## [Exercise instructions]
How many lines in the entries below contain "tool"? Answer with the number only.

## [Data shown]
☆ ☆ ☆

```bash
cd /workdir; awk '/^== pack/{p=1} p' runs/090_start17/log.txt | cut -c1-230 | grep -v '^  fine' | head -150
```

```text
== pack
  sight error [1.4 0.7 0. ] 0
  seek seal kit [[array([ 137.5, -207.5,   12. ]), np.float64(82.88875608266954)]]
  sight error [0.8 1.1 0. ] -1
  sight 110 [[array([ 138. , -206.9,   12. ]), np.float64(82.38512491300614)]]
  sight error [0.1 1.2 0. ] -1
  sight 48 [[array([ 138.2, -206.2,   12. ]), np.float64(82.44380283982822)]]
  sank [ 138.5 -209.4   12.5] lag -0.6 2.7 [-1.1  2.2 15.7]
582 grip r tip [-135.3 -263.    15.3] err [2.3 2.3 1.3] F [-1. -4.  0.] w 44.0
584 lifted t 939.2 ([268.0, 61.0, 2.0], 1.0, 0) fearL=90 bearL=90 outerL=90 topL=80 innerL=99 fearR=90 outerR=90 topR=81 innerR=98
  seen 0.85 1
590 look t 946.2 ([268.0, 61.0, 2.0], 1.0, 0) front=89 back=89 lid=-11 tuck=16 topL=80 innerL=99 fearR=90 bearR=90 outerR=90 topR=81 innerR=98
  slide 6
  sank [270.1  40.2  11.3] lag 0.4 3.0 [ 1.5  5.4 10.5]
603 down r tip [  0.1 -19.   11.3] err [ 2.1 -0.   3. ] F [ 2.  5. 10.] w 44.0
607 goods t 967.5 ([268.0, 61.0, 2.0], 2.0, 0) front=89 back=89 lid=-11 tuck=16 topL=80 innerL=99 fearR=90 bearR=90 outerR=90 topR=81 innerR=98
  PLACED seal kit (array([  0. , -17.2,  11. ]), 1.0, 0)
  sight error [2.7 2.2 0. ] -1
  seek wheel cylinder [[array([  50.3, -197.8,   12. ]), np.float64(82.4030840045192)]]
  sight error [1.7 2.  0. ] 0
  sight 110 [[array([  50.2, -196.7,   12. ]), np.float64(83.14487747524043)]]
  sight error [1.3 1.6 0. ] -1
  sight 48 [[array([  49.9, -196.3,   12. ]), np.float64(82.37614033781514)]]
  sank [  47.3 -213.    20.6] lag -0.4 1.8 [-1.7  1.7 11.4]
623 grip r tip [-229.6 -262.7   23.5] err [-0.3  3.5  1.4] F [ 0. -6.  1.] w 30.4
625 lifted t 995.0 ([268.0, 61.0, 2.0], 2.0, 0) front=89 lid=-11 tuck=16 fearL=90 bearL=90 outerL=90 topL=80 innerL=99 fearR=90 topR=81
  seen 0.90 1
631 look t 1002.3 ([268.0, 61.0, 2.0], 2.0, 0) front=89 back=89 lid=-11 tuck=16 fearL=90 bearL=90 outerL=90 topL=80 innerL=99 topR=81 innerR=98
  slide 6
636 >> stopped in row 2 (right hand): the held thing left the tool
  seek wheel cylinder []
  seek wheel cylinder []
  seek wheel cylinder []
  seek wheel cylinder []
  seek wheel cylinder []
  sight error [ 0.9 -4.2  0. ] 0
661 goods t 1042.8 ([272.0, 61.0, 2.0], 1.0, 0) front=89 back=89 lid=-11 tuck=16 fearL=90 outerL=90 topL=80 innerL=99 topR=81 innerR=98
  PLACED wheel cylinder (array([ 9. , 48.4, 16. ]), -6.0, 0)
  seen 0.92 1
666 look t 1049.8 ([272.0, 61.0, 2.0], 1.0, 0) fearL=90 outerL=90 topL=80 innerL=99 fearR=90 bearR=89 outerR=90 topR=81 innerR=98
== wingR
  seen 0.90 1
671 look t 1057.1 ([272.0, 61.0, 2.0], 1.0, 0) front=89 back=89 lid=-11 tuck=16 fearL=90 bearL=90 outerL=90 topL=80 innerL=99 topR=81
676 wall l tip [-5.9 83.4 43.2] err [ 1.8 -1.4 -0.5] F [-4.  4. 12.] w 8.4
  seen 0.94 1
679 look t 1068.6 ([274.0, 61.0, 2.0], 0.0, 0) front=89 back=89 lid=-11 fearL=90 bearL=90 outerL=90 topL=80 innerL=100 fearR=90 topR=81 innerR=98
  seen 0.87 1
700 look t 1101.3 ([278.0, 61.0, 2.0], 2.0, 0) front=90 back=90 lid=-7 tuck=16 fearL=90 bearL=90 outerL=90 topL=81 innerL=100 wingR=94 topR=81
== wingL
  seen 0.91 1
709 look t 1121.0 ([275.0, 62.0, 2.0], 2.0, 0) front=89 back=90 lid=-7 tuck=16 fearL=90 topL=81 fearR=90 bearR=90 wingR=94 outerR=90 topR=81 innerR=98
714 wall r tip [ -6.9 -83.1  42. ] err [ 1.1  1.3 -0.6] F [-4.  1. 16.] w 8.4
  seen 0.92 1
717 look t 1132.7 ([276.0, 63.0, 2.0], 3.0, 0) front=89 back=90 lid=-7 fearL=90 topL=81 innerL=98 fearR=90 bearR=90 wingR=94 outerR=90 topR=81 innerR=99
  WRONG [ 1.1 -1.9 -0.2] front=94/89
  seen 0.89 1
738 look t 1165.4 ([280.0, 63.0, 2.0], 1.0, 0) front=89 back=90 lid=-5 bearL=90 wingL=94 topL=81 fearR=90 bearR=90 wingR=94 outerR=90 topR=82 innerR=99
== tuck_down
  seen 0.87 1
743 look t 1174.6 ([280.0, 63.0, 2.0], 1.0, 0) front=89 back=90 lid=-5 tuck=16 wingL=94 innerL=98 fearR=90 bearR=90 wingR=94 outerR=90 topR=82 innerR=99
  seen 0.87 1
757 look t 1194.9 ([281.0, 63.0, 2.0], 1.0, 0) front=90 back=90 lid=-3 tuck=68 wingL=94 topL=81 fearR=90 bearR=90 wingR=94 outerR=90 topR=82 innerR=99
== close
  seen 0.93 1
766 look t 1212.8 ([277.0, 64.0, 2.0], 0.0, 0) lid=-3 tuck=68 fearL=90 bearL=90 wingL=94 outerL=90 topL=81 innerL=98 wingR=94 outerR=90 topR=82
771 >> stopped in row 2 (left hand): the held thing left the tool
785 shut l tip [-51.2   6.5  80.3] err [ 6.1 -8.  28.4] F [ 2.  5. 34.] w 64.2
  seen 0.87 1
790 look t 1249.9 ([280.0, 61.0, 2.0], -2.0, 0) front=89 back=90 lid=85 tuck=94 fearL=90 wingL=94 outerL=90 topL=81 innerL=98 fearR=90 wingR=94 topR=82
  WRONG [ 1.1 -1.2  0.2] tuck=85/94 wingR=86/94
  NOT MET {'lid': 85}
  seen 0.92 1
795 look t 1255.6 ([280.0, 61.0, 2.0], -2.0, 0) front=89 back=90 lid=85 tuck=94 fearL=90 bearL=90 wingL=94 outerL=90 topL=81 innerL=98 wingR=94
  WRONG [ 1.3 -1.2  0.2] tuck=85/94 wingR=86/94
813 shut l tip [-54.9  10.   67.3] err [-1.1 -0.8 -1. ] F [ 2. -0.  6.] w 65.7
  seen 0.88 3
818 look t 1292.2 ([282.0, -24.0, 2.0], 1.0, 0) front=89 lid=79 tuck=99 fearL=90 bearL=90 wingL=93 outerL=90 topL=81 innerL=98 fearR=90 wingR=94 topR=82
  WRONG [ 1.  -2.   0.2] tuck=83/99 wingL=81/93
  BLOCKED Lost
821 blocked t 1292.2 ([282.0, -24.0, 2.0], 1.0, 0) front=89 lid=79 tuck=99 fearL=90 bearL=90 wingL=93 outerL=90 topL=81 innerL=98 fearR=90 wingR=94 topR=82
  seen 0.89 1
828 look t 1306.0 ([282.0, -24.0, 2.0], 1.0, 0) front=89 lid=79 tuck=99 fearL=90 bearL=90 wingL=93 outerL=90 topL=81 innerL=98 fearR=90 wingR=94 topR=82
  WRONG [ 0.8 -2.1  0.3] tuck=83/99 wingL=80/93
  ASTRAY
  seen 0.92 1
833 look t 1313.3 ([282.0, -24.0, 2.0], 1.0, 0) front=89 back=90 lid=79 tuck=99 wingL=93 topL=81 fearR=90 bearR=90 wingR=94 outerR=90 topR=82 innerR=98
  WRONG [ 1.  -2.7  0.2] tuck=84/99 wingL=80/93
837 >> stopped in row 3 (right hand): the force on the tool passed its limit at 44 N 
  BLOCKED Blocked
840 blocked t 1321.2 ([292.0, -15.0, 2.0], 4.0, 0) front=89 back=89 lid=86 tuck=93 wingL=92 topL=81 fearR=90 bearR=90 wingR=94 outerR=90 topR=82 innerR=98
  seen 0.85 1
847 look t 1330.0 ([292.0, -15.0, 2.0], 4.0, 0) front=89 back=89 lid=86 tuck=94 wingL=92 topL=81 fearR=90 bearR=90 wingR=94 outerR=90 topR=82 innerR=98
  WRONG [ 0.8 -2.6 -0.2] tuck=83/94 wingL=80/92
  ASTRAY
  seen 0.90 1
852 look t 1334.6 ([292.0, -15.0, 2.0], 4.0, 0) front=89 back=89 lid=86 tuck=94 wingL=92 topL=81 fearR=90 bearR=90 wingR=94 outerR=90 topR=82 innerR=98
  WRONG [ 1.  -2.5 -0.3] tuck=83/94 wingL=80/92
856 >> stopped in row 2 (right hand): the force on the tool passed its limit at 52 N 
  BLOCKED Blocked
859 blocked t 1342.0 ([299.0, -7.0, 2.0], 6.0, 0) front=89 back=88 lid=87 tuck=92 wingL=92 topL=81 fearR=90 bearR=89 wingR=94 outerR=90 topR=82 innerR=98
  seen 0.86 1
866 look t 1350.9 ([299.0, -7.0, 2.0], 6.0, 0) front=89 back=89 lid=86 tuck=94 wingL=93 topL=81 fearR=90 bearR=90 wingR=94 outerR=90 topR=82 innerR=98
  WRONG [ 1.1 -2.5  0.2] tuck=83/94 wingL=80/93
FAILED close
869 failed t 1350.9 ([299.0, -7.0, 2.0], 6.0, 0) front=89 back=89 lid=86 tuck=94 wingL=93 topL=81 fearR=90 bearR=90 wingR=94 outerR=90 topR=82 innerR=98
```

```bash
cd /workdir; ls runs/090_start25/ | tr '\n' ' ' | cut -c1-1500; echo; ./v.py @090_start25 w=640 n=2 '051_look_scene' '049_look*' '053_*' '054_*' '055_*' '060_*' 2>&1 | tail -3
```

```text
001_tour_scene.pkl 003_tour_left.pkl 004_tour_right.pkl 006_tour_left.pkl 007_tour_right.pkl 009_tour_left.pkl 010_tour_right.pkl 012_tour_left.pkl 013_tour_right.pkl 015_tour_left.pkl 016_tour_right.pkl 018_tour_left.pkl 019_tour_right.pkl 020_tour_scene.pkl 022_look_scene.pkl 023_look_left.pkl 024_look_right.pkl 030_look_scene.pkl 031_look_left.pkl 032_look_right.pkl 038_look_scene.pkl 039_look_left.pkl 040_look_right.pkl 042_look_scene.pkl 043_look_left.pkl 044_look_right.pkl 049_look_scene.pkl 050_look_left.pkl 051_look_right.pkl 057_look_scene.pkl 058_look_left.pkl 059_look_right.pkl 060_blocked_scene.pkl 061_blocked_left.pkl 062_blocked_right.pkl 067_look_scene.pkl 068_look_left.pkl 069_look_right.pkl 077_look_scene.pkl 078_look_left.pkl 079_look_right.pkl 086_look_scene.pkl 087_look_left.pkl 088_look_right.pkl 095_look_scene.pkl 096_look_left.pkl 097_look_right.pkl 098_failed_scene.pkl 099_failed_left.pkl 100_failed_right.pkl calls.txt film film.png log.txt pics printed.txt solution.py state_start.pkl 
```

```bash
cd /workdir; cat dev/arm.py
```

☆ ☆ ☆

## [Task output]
4